Через несколько минут вошел еще кто-то, громко лязгнув решеткой – это были медики. Быстро, не протирая руку спиртом, они взяли у обоих узников кровь в шприц, и удалились, не говоря на слова. Потом вновь вошли все те же люди, названные Дарием периэками, сняли с пленников верхнюю одежду и унесли с собой. Антона во время процедуры повернули на спину. Скосив глаза влево, он ухитрился разглядеть, кто лежал рядом. Это был Комбат. Антон так и не узнал, заметил ли он, кто лежит рядом…
И вновь через несколько минут лязгнула решетка. Снова появился Дарий. Садист продолжал упиваться своим триумфом. Он уселся на корточки между Антоном и Комбатом, наклонился над командиром Базы и громко зашептал ему на ухо, распаляясь все больше и больше.
– Ну, что скажешь, старый дурак? Ловко я тебя провел, а ? Не отворачивайся, все равно не получится. Действие парализатора длится несколько часов, так что извини, встать и уйти ты не сможешь. – Дарий довольно хихикнул. – Я знаю, что ты хочешь мне сказать. Это видно по твоей старой глупой роже. Лучше молчи, так ты выглядишь умнее. Должен сознаться, что я провел тебя с этими кукурузниками. Ничего такого нет и в помине, равно как и газа. Но надо же было что-то придумать, чтобы заставить тебя придти и угодить в расставленный капкан. Я выдал первое, что пришло в голову- самолеты, распыляющие газ. Звучит неплохо, но у нас нет ни одного, не другого. Да нам это и не нужно.

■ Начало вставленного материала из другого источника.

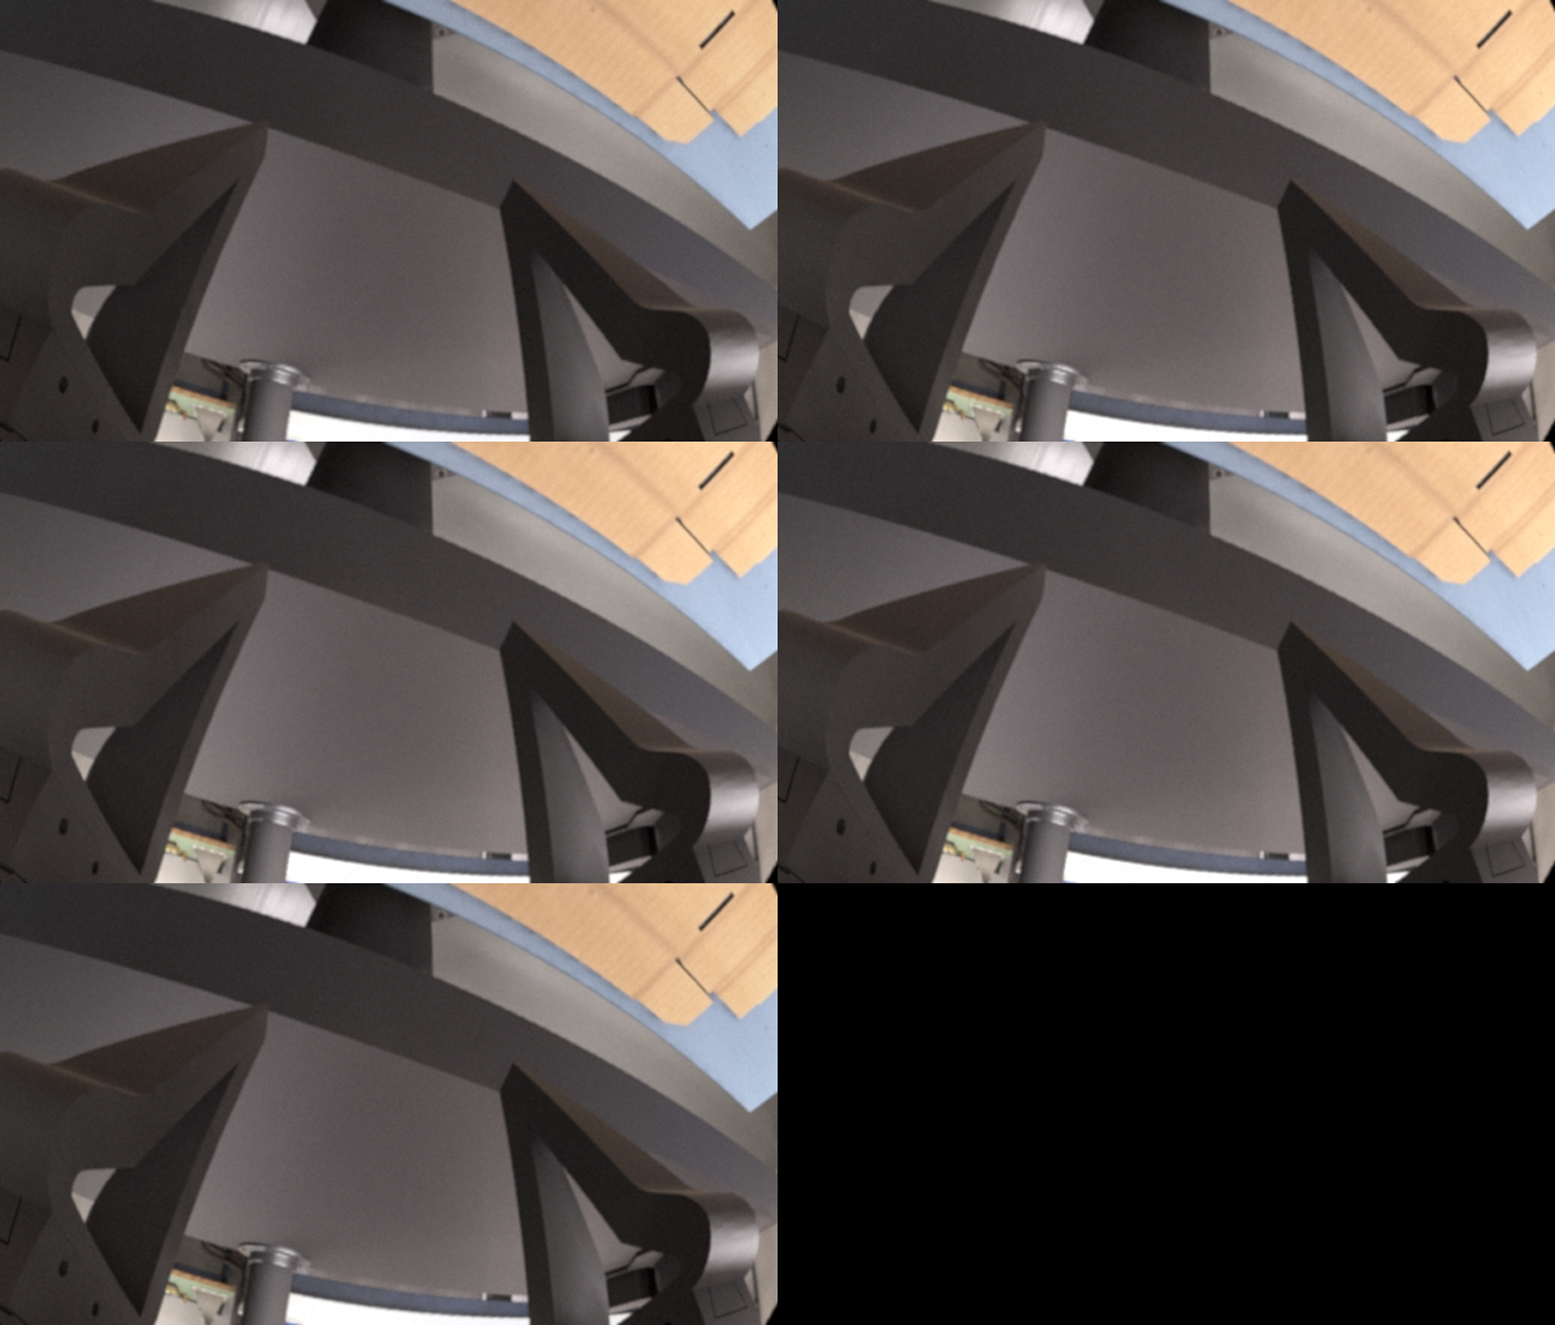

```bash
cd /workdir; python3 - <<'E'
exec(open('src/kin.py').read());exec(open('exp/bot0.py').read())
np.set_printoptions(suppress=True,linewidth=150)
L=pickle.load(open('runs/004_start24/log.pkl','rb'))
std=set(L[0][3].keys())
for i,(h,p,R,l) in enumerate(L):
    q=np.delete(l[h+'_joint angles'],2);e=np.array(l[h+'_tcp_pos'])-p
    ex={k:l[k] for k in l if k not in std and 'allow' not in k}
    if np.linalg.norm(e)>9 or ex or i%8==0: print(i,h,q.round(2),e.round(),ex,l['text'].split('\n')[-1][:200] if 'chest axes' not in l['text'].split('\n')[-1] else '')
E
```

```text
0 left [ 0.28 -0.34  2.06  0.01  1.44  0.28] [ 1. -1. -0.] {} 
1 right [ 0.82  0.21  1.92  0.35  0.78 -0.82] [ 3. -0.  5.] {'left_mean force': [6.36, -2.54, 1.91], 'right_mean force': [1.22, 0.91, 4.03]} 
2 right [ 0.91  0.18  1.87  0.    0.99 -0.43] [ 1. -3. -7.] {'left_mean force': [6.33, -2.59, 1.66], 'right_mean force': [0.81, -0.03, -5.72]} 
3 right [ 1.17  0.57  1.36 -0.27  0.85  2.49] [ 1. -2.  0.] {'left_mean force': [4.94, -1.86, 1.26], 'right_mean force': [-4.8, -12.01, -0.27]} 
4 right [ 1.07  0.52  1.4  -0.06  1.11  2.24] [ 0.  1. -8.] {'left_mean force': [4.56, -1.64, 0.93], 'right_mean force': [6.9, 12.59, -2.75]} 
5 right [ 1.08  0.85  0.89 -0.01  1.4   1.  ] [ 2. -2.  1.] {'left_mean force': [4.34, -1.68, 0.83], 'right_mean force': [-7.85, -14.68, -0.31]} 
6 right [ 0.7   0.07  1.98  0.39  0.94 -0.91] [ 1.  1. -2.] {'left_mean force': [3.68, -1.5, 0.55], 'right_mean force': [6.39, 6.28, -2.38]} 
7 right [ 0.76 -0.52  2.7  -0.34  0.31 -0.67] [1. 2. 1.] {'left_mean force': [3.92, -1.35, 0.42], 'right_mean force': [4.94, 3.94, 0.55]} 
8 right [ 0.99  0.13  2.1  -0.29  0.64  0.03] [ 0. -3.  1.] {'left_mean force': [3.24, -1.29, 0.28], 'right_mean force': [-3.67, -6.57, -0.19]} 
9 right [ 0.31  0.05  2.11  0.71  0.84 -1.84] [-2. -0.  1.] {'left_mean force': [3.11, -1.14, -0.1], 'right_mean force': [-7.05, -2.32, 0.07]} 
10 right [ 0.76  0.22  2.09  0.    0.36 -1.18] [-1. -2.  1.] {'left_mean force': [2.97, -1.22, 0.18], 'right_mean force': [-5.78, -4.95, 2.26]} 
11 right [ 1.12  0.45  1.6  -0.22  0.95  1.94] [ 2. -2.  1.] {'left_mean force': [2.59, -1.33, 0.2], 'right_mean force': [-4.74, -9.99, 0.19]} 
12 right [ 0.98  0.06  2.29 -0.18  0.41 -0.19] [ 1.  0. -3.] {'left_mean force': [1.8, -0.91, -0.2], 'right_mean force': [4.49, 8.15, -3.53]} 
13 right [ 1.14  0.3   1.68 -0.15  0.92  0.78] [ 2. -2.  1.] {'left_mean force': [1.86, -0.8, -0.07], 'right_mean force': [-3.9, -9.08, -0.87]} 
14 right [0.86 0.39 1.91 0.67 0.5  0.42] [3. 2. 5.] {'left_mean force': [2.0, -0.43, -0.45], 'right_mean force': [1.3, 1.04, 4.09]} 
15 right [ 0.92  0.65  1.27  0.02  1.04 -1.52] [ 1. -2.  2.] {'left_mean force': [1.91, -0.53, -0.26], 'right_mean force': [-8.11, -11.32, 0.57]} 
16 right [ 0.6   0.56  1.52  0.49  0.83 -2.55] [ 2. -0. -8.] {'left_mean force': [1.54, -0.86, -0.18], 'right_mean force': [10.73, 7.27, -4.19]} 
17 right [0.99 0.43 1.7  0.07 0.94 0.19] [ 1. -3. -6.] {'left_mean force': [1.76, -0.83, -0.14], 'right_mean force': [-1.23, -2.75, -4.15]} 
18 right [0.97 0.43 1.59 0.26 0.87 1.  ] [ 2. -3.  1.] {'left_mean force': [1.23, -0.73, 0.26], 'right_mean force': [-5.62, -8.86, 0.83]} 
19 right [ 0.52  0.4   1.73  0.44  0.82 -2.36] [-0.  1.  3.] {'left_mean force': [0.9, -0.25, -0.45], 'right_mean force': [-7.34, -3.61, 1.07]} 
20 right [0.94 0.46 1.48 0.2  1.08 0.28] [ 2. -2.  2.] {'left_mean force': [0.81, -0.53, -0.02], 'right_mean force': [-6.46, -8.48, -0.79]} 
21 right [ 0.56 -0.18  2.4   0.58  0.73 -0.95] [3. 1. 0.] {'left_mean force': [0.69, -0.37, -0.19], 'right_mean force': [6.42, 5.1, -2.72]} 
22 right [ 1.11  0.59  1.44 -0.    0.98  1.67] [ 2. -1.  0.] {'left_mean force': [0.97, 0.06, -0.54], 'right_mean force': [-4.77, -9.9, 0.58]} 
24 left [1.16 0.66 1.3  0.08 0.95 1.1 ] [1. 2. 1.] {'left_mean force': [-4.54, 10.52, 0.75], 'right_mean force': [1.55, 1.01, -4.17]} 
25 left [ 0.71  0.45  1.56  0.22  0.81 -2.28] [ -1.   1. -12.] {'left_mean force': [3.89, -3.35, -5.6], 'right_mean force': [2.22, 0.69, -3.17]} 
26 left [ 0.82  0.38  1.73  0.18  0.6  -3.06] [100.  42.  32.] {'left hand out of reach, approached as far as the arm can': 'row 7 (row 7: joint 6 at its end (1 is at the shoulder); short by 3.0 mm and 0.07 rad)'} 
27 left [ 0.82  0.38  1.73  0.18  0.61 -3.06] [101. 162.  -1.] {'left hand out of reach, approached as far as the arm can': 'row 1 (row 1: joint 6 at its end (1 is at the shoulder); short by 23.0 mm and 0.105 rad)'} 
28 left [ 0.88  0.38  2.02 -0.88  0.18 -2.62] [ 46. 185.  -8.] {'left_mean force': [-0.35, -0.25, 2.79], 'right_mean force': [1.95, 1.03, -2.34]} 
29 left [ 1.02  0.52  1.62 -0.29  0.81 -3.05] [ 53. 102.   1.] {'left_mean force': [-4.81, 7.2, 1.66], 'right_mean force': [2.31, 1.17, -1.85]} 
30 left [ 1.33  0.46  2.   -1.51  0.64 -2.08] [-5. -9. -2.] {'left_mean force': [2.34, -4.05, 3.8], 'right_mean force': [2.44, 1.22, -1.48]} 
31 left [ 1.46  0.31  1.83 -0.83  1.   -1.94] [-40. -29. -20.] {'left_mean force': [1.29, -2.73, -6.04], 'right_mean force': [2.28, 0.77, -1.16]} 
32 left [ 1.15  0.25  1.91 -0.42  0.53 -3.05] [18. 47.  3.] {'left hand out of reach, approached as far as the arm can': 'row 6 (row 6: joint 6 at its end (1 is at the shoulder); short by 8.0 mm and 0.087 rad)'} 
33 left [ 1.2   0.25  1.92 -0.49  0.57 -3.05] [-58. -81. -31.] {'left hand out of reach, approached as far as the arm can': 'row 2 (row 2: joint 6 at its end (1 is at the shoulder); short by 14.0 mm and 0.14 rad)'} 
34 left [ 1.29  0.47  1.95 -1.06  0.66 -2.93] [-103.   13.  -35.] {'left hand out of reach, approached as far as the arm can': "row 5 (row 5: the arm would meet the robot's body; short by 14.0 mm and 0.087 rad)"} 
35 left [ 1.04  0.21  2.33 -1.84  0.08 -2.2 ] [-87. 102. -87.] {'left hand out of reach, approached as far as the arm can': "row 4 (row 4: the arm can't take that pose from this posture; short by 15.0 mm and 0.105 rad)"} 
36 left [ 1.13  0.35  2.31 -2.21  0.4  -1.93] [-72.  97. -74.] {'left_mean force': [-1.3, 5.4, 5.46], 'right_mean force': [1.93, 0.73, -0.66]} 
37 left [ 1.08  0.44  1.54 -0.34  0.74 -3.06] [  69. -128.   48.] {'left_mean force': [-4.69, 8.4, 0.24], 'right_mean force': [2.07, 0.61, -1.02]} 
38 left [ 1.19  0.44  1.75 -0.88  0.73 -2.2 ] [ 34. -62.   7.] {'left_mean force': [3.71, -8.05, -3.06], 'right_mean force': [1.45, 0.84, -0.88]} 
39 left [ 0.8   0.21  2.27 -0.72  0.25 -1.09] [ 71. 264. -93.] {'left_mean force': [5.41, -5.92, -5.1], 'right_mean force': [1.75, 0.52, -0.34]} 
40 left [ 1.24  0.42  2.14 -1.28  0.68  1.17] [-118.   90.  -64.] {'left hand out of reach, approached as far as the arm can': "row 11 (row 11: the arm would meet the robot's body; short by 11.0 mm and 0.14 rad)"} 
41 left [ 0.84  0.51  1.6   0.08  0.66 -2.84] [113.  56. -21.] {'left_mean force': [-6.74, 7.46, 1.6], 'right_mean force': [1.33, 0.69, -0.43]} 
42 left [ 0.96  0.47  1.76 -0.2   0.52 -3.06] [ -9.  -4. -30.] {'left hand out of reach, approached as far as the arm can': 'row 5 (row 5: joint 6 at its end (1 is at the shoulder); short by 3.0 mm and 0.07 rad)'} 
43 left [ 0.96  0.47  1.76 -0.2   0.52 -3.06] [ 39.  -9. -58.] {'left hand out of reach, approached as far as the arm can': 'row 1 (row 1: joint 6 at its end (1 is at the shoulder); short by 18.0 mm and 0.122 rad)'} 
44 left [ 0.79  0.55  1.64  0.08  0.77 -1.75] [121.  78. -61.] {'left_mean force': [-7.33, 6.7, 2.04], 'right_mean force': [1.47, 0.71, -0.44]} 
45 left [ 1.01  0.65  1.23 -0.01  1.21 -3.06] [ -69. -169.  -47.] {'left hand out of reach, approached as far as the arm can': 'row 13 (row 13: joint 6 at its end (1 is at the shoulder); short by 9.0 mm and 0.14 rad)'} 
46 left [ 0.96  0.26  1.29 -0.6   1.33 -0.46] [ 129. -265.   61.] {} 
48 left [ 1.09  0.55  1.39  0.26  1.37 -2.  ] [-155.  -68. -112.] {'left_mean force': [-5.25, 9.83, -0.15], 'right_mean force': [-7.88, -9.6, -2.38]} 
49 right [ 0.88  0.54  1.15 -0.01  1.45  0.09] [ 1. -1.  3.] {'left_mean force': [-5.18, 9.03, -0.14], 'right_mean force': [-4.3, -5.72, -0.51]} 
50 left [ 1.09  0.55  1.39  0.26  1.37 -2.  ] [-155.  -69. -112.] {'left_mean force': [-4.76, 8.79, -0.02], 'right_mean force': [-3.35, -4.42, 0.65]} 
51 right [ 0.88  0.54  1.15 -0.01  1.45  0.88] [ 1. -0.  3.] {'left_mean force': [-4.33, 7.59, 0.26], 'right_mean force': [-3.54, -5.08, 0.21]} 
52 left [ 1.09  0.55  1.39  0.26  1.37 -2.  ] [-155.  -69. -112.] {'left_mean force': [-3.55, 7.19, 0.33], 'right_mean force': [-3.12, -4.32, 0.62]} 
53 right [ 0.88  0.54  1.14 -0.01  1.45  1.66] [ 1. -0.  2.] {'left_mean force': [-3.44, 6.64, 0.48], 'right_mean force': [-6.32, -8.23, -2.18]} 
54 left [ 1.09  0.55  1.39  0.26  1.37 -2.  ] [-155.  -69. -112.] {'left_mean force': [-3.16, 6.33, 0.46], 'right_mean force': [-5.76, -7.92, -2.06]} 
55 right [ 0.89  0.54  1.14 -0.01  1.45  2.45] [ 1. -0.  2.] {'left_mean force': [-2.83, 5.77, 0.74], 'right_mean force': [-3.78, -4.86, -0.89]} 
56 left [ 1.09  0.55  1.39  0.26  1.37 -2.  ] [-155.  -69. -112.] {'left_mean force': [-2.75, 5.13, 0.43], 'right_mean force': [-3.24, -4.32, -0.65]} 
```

Мы давно следим за вашей Базой, но расправу с вами оставили напоследок, на сладкое. Однако, вы ускорили ход событий, заявившись к нам сами. Что ж, раз вы так нетерпеливы, займемся нашей общей проблемой прямо сейчас. Не возражаешь, дурень?
Я давно хотел с тобой познакомиться, Комбат, и раз уж так случилось, что твои люди сами пришли к нам в Кристалл, я позволил этим олухам взять меня в плен. Мне нужно было заставить тебя придти во главе твоих людей к нам, в Новую Спарту. Жаль, пришли не все, но я думаю, мы решим этот вопрос. Я заставлю тебя вызвать по рации подкрепление. Пусть приходят все, кто там еще остался на вашем острове, будь уверен, всех разместим в номерах, подобных этому!
Кстати, не беспокойся за мою руку. Через неделю она будет как новенькая. Наши медики творят настоящие чудеса. Боль ничто, я терпел и не такое. Ты знаешь, что такое настоящая боль, глупец? Спартанцы знают об этом многое. Один из наших братьев, вскоре после того, как мы спустились под землю , добровольно кастрировал себя, когда осознал, что женщины исчезли с лица земли. Посчитал, что таким образом устранит проблему полового влечения. К тому же, это был знак скорби и траура. Он оскопил себя без обезболивающих, чудом не умер от потери крови, но не издал ни звука. Боль, которую ты мне причинил, это ничто по сравнению с его мучениями. Мы заперли его в медицинском блоке в одном из изоляторов. Можешь ли ты вообще представить себе, через какие муки ада прошел этот человек добровольно?